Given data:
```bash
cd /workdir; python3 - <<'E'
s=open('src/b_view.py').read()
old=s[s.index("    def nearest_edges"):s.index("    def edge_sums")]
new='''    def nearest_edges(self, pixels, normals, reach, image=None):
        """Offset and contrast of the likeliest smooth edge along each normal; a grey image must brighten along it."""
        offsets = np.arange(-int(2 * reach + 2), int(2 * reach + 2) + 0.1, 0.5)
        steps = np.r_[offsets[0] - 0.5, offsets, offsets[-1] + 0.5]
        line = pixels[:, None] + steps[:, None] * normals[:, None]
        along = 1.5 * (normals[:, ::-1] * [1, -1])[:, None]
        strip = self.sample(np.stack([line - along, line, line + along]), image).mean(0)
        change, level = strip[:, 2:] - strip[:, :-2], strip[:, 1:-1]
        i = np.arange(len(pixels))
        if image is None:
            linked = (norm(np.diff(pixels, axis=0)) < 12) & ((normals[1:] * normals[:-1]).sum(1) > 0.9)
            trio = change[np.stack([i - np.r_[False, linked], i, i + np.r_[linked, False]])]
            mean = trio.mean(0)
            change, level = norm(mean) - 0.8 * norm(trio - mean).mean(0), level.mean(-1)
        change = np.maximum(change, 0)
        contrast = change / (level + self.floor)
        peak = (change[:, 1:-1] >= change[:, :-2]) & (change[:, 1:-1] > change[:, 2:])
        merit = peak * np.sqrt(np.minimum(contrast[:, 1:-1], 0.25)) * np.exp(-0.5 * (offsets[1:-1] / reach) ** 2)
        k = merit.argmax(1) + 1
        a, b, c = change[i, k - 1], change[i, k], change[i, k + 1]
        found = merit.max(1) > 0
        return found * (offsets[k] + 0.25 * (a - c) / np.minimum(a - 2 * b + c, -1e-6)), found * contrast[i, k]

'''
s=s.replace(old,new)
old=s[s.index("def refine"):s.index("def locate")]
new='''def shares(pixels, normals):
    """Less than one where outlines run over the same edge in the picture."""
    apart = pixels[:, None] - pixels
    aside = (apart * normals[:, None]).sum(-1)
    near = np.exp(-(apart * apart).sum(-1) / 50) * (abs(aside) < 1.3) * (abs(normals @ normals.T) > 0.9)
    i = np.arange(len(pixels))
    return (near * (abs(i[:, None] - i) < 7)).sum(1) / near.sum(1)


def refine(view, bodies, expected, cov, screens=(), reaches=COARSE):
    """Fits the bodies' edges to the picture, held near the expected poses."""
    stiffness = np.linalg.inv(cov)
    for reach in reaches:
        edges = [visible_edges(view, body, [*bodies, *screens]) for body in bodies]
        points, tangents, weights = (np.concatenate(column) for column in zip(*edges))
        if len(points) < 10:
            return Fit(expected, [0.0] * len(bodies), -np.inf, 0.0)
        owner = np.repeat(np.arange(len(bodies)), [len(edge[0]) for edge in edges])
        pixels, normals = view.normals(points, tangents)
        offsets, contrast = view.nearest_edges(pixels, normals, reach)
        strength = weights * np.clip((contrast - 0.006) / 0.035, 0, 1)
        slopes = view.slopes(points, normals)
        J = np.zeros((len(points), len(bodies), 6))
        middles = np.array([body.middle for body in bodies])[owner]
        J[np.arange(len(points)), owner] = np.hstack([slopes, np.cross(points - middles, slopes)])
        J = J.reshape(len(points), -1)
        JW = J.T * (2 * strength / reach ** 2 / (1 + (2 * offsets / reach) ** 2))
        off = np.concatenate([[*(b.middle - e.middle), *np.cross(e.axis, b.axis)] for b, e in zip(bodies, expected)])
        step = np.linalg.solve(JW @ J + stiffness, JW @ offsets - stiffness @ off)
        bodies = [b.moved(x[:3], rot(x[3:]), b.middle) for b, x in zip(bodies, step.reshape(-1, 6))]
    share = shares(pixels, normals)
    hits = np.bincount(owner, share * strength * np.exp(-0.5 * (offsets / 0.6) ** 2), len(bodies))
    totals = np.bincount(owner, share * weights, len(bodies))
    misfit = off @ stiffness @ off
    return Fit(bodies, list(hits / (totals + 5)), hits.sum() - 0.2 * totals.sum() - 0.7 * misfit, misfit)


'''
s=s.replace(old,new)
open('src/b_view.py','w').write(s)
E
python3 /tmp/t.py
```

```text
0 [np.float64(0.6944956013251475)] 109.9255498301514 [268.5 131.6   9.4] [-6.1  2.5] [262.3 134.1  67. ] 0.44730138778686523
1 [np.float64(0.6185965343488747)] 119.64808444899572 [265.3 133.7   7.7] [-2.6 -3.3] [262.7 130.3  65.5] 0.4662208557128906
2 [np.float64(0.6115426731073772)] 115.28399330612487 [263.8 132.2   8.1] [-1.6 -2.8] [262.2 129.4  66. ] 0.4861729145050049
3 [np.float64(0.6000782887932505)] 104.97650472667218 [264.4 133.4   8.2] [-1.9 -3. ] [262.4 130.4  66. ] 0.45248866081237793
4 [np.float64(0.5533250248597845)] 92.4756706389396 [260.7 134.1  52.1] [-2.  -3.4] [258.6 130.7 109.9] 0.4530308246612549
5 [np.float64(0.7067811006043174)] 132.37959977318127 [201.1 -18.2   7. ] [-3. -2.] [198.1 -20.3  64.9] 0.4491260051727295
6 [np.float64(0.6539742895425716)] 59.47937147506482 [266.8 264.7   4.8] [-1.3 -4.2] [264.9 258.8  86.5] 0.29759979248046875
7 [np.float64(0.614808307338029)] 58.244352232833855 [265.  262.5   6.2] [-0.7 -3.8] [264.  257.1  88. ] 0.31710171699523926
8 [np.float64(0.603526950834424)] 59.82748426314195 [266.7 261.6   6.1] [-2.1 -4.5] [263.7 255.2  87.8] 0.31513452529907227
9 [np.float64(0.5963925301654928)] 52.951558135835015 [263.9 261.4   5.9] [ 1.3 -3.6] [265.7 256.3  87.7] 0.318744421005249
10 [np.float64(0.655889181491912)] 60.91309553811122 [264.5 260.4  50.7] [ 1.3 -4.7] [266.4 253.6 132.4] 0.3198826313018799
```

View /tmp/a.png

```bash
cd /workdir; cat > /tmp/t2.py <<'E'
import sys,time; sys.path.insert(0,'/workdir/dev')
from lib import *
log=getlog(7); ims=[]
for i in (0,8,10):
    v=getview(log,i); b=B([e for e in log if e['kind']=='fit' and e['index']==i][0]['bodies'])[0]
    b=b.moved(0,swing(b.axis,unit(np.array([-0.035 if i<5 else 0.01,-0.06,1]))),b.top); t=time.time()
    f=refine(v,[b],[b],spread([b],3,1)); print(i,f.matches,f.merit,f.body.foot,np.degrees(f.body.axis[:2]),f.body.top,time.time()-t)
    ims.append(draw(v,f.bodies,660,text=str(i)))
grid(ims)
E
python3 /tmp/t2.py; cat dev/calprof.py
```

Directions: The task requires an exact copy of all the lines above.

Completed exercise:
```bash
cd /workdir; python3 - <<'E'
s=open('src/b_view.py').read()
old=s[s.index("    def nearest_edges"):s.index("    def edge_sums")]
new='''    def nearest_edges(self, pixels, normals, reach, image=None):
        """Offset and contrast of the likeliest smooth edge along each normal; a grey image must brighten along it."""
        offsets = np.arange(-int(2 * reach + 2), int(2 * reach + 2) + 0.1, 0.5)
        steps = np.r_[offsets[0] - 0.5, offsets, offsets[-1] + 0.5]
        line = pixels[:, None] + steps[:, None] * normals[:, None]
        along = 1.5 * (normals[:, ::-1] * [1, -1])[:, None]
        strip = self.sample(np.stack([line - along, line, line + along]), image).mean(0)
        change, level = strip[:, 2:] - strip[:, :-2], strip[:, 1:-1]
        i = np.arange(len(pixels))
        if image is None:
            linked = (norm(np.diff(pixels, axis=0)) < 12) & ((normals[1:] * normals[:-1]).sum(1) > 0.9)
            trio = change[np.stack([i - np.r_[False, linked], i, i + np.r_[linked, False]])]
            mean = trio.mean(0)
            change, level = norm(mean) - 0.8 * norm(trio - mean).mean(0), level.mean(-1)
        change = np.maximum(change, 0)
        contrast = change / (level + self.floor)
        peak = (change[:, 1:-1] >= change[:, :-2]) & (change[:, 1:-1] > change[:, 2:])
        merit = peak * np.sqrt(np.minimum(contrast[:, 1:-1], 0.25)) * np.exp(-0.5 * (offsets[1:-1] / reach) ** 2)
        k = merit.argmax(1) + 1
        a, b, c = change[i, k - 1], change[i, k], change[i, k + 1]
        found = merit.max(1) > 0
        return found * (offsets[k] + 0.25 * (a - c) / np.minimum(a - 2 * b + c, -1e-6)), found * contrast[i, k]

'''
s=s.replace(old,new)
old=s[s.index("def refine"):s.index("def locate")]
new='''def shares(pixels, normals):
    """Less than one where outlines run over the same edge in the picture."""
    apart = pixels[:, None] - pixels
    aside = (apart * normals[:, None]).sum(-1)
    near = np.exp(-(apart * apart).sum(-1) / 50) * (abs(aside) < 1.3) * (abs(normals @ normals.T) > 0.9)
    i = np.arange(len(pixels))
    return (near * (abs(i[:, None] - i) < 7)).sum(1) / near.sum(1)


def refine(view, bodies, expected, cov, screens=(), reaches=COARSE):
    """Fits the bodies' edges to the picture, held near the expected poses."""
    stiffness = np.linalg.inv(cov)
    for reach in reaches:
        edges = [visible_edges(view, body, [*bodies, *screens]) for body in bodies]
        points, tangents, weights = (np.concatenate(column) for column in zip(*edges))
        if len(points) < 10:
            return Fit(expected, [0.0] * len(bodies), -np.inf, 0.0)
        owner = np.repeat(np.arange(len(bodies)), [len(edge[0]) for edge in edges])
        pixels, normals = view.normals(points, tangents)
        offsets, contrast = view.nearest_edges(pixels, normals, reach)
        strength = weights * np.clip((contrast - 0.006) / 0.035, 0, 1)
        slopes = view.slopes(points, normals)
        J = np.zeros((len(points), len(bodies), 6))
        middles = np.array([body.middle for body in bodies])[owner]
        J[np.arange(len(points)), owner] = np.hstack([slopes, np.cross(points - middles, slopes)])
        J = J.reshape(len(points), -1)
        JW = J.T * (2 * strength / reach ** 2 / (1 + (2 * offsets / reach) ** 2))
        off = np.concatenate([[*(b.middle - e.middle), *np.cross(e.axis, b.axis)] for b, e in zip(bodies, expected)])
        step = np.linalg.solve(JW @ J + stiffness, JW @ offsets - stiffness @ off)
        bodies = [b.moved(x[:3], rot(x[3:]), b.middle) for b, x in zip(bodies, step.reshape(-1, 6))]
    share = shares(pixels, normals)
    hits = np.bincount(owner, share * strength * np.exp(-0.5 * (offsets / 0.6) ** 2), len(bodies))
    totals = np.bincount(owner, share * weights, len(bodies))
    misfit = off @ stiffness @ off
    return Fit(bodies, list(hits / (totals + 5)), hits.sum() - 0.2 * totals.sum() - 0.7 * misfit, misfit)


'''
s=s.replace(old,new)
open('src/b_view.py','w').write(s)
E
python3 /tmp/t.py
```

```text
0 [np.float64(0.6944956013251475)] 109.9255498301514 [268.5 131.6   9.4] [-6.1  2.5] [262.3 134.1  67. ] 0.44730138778686523
1 [np.float64(0.6185965343488747)] 119.64808444899572 [265.3 133.7   7.7] [-2.6 -3.3] [262.7 130.3  65.5] 0.4662208557128906
2 [np.float64(0.6115426731073772)] 115.28399330612487 [263.8 132.2   8.1] [-1.6 -2.8] [262.2 129.4  66. ] 0.4861729145050049
3 [np.float64(0.6000782887932505)] 104.97650472667218 [264.4 133.4   8.2] [-1.9 -3. ] [262.4 130.4  66. ] 0.45248866081237793
4 [np.float64(0.5533250248597845)] 92.4756706389396 [260.7 134.1  52.1] [-2.  -3.4] [258.6 130.7 109.9] 0.4530308246612549
5 [np.float64(0.7067811006043174)] 132.37959977318127 [201.1 -18.2   7. ] [-3. -2.] [198.1 -20.3  64.9] 0.4491260051727295
6 [np.float64(0.6539742895425716)] 59.47937147506482 [266.8 264.7   4.8] [-1.3 -4.2] [264.9 258.8  86.5] 0.29759979248046875
7 [np.float64(0.614808307338029)] 58.244352232833855 [265.  262.5   6.2] [-0.7 -3.8] [264.  257.1  88. ] 0.31710171699523926
8 [np.float64(0.603526950834424)] 59.82748426314195 [266.7 261.6   6.1] [-2.1 -4.5] [263.7 255.2  87.8] 0.31513452529907227
9 [np.float64(0.5963925301654928)] 52.951558135835015 [263.9 261.4   5.9] [ 1.3 -3.6] [265.7 256.3  87.7] 0.318744421005249
10 [np.float64(0.655889181491912)] 60.91309553811122 [264.5 260.4  50.7] [ 1.3 -4.7] [266.4 253.6 132.4] 0.3198826313018799
```

View /tmp/a.png

```bash
cd /workdir; cat > /tmp/t2.py <<'E'
import sys,time; sys.path.insert(0,'/workdir/dev')
from lib import *
log=getlog(7); ims=[]
for i in (0,8,10):
    v=getview(log,i); b=B([e for e in log if e['kind']=='fit' and e['index']==i][0]['bodies'])[0]
    b=b.moved(0,swing(b.axis,unit(np.array([-0.035 if i<5 else 0.01,-0.06,1]))),b.top); t=time.time()
    f=refine(v,[b],[b],spread([b],3,1)); print(i,f.matches,f.merit,f.body.foot,np.degrees(f.body.axis[:2]),f.body.top,time.time()-t)
    ims.append(draw(v,f.bodies,660,text=str(i)))
grid(ims)
E
python3 /tmp/t2.py; cat dev/calprof.py
```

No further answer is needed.